Rodolpho Parigi (b. 1977, São Paulo, Brazil) is part of a new generation of Brazilian artists who emerged in the early 2000s. This Friday, May 2, he opens his first solo exhibition in New York at the Nara Roesler Gallery. Approximately 35 works of art will be on display, including a reinterpretation of the famous painting “O Abaporu” by Tarsila do Amaral.
The work of Parigi occupies a liminal space between abstraction and figuration, intertwining a series of references ranging from the tradition of Art History, with particular emphasis on the baroque corporeality of Rubens, to graphic design, advertising, scientific illustrations, pop culture, anatomical plans, and music. Along with dance, music is notably responsible for orchestrating the gestural dynamism that characterizes Parigi’s figures, which emanates from a formal and structural vigor rather than the nature of the brushstroke on the surface of the canvas.

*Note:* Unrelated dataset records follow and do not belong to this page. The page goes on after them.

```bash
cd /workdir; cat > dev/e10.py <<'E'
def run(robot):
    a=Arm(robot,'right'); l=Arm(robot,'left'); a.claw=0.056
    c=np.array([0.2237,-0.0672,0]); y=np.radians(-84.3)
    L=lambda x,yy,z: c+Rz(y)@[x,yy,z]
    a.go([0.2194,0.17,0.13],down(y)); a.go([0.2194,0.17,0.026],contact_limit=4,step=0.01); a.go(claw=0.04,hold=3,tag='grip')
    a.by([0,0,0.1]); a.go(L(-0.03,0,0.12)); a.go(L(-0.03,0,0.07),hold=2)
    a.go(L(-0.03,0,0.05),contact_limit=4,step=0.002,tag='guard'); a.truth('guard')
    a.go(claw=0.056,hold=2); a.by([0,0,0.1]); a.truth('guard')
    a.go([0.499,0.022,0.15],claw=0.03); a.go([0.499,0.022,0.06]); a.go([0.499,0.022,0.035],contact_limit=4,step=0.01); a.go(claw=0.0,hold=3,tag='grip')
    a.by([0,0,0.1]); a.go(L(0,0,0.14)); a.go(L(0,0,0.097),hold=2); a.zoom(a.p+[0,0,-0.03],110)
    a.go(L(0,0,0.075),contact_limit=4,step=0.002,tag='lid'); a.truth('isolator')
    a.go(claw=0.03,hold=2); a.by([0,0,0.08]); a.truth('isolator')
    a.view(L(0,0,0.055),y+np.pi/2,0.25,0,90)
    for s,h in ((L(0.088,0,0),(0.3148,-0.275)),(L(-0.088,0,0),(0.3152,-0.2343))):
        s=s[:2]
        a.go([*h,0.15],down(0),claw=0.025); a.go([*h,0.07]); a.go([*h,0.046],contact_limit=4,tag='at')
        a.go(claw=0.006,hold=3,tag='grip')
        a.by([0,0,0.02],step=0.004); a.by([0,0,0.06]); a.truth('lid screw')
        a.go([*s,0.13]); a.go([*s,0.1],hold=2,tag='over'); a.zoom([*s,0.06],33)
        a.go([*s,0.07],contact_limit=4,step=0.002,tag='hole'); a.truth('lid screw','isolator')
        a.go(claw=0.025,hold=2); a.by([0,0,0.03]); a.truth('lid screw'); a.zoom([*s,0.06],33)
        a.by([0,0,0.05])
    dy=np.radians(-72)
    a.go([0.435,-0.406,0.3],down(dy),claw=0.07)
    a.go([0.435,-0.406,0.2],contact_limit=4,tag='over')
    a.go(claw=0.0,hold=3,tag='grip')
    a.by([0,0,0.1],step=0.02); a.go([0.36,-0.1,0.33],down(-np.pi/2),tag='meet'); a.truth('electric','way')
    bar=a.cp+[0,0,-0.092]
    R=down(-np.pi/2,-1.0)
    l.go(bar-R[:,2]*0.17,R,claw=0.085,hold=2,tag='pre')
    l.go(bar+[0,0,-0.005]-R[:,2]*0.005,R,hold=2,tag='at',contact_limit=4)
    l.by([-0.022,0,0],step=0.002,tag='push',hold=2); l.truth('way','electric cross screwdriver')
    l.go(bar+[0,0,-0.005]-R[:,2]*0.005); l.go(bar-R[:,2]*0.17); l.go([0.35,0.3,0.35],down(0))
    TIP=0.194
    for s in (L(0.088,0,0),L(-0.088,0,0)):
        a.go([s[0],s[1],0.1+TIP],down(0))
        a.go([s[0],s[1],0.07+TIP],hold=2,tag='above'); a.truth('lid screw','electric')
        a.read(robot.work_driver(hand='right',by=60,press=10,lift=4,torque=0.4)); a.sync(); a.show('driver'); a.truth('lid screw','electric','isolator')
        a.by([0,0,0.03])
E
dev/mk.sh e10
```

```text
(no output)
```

Parigi remarkably summarizes his process with the statement: “there is something alchemical here.” Indeed, the artist operates with a singular transfiguration anchored in a sense of excess, through which he consolidates fragments of extremely diverse images and forms, using saturated and luminous color palettes that construct a retro-futuristic aesthetic. The meticulously controlled execution process and compositional organization equate to an ornamental strategy that resists traditional perspective plays and prohibits the gaze from resting, leading it to incessantly traverse the canvas. In Parigi’s paintings, the high-tech present in the thematic of the works meets the centuries-old virtuosity of oil painting; while the organic merges with the artificial, creating an overall provocative sense of strangeness.
Rodolpho Parigi lives and works in São Paulo.
The exhibition will be on display until June 3, 2024.